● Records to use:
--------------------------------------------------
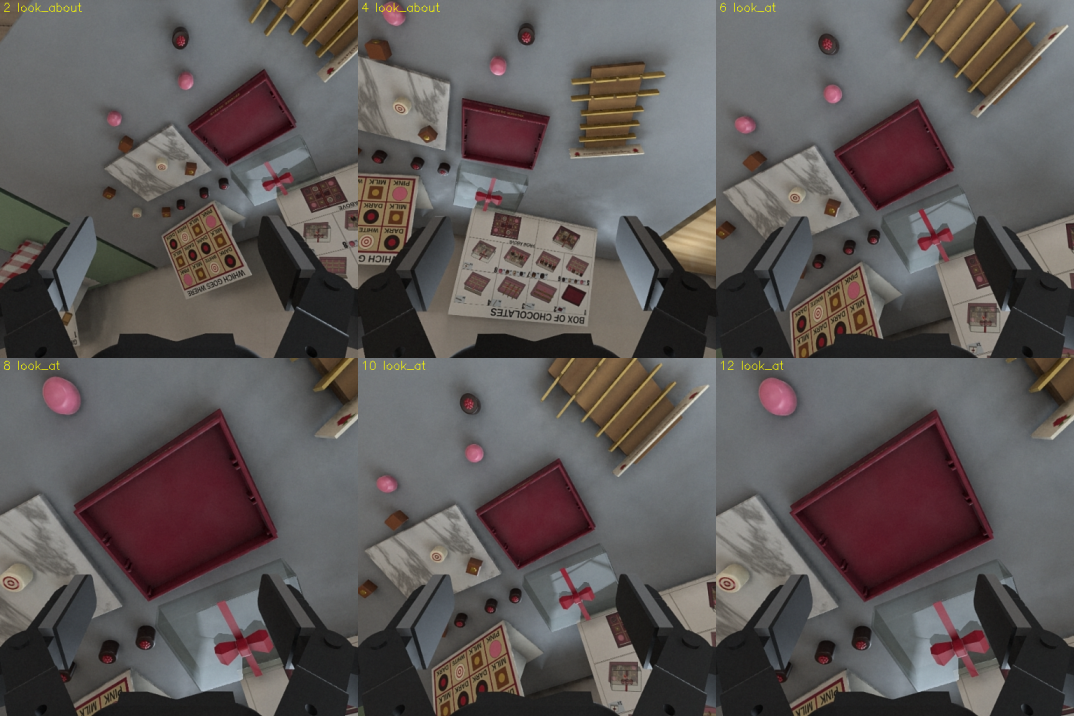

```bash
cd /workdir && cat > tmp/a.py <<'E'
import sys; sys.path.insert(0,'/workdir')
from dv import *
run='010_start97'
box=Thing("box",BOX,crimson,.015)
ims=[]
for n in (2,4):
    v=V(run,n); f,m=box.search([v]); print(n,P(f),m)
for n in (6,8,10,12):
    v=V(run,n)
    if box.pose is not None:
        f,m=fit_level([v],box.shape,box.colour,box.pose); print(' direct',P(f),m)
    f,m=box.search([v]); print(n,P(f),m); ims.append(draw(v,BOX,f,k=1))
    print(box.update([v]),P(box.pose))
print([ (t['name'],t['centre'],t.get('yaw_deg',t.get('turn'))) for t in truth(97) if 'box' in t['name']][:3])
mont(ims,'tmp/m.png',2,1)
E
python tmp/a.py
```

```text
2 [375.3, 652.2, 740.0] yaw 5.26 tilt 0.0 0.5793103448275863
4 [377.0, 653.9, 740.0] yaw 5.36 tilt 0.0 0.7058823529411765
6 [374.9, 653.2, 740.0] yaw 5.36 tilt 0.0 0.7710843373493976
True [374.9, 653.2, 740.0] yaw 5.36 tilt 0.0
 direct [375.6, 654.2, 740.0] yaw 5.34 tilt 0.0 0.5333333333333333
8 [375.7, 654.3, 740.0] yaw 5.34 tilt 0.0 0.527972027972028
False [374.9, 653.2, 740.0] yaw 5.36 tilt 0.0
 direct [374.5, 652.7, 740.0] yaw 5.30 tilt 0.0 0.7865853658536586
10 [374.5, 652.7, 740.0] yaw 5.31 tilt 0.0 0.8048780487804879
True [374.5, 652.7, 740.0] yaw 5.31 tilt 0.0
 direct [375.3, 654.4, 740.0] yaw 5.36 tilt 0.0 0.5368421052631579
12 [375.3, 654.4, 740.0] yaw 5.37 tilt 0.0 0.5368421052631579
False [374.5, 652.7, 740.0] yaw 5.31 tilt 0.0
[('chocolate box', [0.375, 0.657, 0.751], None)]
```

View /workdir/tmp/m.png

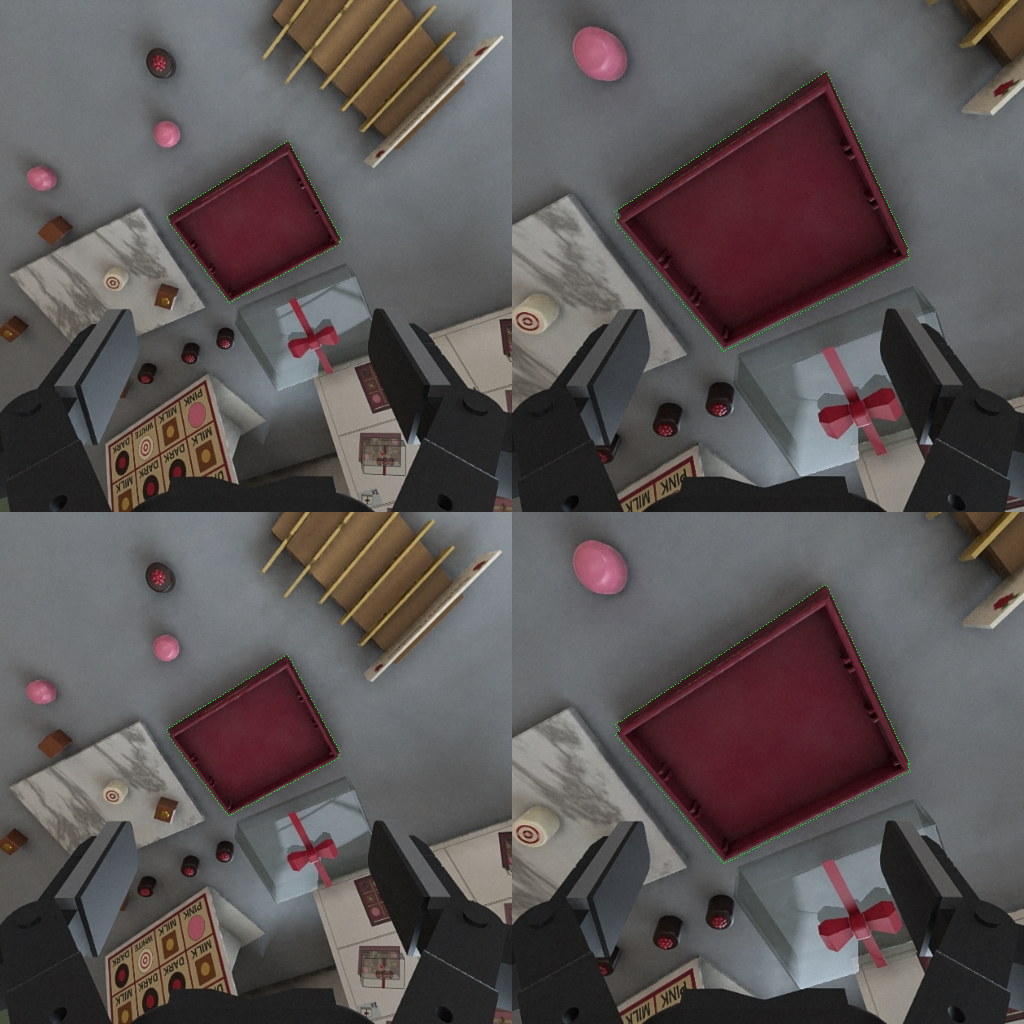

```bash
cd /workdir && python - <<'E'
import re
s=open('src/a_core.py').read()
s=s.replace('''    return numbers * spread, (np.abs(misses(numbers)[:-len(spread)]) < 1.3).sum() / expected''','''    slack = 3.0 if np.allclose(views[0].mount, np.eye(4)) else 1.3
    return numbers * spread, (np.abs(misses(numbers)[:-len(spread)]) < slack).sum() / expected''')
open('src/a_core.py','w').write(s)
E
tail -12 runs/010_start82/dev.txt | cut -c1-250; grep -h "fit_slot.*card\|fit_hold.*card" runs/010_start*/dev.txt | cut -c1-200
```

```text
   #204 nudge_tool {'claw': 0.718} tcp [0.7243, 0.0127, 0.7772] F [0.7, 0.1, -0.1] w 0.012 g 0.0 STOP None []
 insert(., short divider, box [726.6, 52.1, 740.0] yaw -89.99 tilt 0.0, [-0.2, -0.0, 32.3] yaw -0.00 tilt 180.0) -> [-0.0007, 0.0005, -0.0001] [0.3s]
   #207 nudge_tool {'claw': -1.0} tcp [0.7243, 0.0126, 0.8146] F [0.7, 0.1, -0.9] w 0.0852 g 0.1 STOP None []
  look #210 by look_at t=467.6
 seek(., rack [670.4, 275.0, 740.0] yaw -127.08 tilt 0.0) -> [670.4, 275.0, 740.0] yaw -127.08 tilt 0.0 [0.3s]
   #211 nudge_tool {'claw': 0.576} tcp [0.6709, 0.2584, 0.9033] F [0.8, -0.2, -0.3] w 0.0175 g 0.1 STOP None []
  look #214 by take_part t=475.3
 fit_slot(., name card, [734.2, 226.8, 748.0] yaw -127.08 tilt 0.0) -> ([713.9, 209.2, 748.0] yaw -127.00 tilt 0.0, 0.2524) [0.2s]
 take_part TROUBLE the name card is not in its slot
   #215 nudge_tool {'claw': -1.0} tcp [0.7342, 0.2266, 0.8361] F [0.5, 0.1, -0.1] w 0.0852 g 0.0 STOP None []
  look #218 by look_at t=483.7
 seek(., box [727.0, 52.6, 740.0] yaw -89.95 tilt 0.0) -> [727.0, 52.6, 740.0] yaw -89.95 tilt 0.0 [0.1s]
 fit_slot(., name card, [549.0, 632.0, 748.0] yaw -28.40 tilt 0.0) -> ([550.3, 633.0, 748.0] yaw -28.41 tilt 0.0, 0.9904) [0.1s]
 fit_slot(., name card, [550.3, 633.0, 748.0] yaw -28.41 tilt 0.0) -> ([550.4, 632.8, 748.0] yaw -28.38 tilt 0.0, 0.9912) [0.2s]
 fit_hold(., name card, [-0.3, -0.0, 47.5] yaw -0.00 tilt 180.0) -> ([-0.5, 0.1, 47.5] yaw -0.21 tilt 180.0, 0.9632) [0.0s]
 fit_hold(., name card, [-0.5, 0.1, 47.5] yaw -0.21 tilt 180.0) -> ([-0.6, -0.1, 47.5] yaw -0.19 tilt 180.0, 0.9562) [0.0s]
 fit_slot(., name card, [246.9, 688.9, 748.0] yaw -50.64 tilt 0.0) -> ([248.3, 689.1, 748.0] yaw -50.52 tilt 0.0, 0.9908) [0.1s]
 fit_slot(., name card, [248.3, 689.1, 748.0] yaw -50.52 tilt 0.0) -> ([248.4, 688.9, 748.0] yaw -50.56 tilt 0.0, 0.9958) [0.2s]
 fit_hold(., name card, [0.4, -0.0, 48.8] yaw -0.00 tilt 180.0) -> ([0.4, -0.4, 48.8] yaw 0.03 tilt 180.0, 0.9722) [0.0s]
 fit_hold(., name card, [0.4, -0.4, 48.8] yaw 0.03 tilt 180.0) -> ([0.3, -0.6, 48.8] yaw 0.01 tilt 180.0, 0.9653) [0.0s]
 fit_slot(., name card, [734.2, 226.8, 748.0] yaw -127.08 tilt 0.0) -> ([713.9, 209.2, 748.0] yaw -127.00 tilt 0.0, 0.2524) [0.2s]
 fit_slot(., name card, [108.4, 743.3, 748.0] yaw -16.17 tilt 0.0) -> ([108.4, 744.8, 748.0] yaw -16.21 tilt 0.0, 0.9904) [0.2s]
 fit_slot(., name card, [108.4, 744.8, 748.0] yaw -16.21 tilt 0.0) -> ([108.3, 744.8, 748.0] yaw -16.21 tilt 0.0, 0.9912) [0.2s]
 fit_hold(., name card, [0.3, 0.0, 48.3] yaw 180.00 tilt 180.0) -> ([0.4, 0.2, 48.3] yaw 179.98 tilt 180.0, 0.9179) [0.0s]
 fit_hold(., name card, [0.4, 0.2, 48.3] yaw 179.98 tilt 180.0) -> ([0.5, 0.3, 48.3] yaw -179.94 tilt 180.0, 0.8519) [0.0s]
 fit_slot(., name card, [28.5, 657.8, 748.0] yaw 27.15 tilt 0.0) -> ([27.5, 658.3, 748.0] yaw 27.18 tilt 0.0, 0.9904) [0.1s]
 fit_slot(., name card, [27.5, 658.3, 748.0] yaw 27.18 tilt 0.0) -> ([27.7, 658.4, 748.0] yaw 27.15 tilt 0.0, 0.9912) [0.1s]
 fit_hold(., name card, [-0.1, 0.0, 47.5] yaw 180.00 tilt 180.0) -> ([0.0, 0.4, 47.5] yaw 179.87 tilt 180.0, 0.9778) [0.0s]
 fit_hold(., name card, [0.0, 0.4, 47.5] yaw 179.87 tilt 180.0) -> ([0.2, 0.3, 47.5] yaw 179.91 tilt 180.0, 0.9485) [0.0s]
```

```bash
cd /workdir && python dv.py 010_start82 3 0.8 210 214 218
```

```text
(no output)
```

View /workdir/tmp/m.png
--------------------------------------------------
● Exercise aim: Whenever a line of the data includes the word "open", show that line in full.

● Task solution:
s=open('src/a_core.py').read()
open('src/a_core.py','w').write(s)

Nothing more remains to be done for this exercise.